Bob Denard | French mercenary, 78
Bob Denard, 78, a French former mercenary who staged coups and led uprisings across Africa and the Middle East, has died in the Paris area, his family said yesterday.
Bob Denard, 78, a French former mercenary who staged coups and led uprisings across Africa and the Middle East, has died in the Paris area, his family said yesterday.
The cause of death was not immediately announced. He had been known to suffer from Alzheimer's disease and cardiovascular problems.

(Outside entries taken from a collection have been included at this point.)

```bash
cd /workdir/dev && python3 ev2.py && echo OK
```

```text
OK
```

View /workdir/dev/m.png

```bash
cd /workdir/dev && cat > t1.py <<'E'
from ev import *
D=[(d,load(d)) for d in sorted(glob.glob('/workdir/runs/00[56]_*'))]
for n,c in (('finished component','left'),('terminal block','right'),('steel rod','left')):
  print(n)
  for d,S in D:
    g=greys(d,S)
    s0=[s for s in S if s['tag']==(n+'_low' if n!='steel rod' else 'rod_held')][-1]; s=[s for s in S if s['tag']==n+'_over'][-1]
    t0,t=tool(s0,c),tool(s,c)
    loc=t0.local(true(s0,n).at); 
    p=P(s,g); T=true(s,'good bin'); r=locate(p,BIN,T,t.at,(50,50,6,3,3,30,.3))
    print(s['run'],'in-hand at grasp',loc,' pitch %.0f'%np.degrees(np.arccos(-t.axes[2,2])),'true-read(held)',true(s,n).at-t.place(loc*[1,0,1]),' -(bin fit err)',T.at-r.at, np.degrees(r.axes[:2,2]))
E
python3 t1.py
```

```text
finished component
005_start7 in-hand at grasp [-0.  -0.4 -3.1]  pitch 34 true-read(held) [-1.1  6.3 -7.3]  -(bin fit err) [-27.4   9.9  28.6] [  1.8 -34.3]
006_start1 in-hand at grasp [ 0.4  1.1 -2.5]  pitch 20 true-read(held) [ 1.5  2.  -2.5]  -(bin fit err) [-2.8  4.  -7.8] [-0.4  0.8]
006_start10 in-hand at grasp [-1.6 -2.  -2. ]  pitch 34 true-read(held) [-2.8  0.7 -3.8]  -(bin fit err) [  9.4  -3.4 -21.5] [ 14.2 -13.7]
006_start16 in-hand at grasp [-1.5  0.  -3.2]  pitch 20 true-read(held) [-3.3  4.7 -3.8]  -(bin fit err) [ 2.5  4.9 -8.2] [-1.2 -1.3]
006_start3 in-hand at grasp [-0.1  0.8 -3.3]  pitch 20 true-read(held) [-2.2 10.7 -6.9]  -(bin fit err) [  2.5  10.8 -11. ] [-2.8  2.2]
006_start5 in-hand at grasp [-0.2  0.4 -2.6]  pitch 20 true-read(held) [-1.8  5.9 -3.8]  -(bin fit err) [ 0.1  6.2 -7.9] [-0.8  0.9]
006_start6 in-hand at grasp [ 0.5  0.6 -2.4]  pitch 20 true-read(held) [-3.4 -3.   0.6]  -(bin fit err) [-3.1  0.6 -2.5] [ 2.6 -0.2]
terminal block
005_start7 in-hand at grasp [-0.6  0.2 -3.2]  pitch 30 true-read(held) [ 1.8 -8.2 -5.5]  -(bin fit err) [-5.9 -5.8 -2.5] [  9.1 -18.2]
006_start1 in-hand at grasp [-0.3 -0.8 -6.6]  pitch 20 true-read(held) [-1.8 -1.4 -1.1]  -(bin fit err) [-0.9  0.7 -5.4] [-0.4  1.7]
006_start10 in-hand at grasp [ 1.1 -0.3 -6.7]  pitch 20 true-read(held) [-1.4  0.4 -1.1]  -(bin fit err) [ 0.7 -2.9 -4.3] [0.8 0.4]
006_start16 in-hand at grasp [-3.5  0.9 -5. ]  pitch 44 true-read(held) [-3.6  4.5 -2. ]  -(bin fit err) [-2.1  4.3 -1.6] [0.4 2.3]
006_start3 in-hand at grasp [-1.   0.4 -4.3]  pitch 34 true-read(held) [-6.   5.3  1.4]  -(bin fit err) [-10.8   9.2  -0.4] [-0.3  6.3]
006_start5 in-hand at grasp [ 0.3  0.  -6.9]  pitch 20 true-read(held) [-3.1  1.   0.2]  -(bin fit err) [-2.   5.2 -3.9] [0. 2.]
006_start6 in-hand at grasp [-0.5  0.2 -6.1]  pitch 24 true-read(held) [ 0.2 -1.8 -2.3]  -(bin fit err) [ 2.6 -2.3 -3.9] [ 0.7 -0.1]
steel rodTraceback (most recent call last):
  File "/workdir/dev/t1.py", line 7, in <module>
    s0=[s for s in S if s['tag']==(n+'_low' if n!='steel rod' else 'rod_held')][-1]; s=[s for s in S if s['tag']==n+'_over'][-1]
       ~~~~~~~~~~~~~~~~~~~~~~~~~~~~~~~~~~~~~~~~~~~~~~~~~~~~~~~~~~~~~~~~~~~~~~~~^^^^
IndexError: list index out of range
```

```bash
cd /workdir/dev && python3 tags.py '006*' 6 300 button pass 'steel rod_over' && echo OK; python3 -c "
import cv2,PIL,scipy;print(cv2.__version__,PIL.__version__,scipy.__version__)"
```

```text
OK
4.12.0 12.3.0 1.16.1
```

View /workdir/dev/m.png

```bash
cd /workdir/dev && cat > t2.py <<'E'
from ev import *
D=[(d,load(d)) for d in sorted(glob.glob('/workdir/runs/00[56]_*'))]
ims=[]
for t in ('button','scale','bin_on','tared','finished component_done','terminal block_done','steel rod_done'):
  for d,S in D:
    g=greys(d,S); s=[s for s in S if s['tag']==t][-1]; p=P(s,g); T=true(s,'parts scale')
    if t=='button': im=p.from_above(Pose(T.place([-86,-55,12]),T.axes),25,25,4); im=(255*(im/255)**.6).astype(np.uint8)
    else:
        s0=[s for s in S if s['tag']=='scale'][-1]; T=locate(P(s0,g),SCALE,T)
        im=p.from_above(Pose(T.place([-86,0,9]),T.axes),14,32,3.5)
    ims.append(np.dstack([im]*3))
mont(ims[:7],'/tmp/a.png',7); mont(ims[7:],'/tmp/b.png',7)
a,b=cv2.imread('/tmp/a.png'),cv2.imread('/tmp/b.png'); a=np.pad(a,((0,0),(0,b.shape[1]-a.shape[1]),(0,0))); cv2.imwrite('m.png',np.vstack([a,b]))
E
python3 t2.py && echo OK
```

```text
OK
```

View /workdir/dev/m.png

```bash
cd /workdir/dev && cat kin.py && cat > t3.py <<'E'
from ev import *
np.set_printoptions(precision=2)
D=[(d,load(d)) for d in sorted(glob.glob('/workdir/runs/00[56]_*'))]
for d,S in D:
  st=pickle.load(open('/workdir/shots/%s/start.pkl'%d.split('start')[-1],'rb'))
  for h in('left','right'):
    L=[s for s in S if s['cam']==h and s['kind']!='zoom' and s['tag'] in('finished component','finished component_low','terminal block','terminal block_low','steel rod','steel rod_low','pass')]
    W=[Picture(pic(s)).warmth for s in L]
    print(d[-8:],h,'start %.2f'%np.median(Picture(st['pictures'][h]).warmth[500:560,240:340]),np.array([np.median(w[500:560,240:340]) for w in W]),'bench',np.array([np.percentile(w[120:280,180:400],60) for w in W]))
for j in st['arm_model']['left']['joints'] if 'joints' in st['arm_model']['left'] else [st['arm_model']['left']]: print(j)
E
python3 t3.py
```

Once France's top gun for hire, he led uprisings starting in 1961 in Belgian Congo, Nigeria, Angola, Zimbabwe - when it was white-ruled Rhodesia - as well as Iran and Yemen. He claimed France often covertly supported his actions.
Mr. Denard, whose real name was Gilbert Bourgeaud, staged at least three coups on the Comoros, an impoverished chain of islands in the Indian Ocean which he ruled through figurehead presidents from 1978 to 1989 - when France negotiated his departure.
Last year, he was handed a five-year suspended prison term by a French court for his role in a failed 1995 coup in the Comoros. He was convicted for leading about 30 French mercenaries ashore in an overnight raid in an attempt to overthrow then-President Said Djohar.
A week later, French troops, acting in the name of a bilateral defense accord between France and the Comoros, freed Djohar and took the mercenaries captive.
In May 1999, Mr. Denard was acquitted in the 1989 assassination of Comoros President Ahmed Abdallah, who was shot to death in his office in Moroni, the capital.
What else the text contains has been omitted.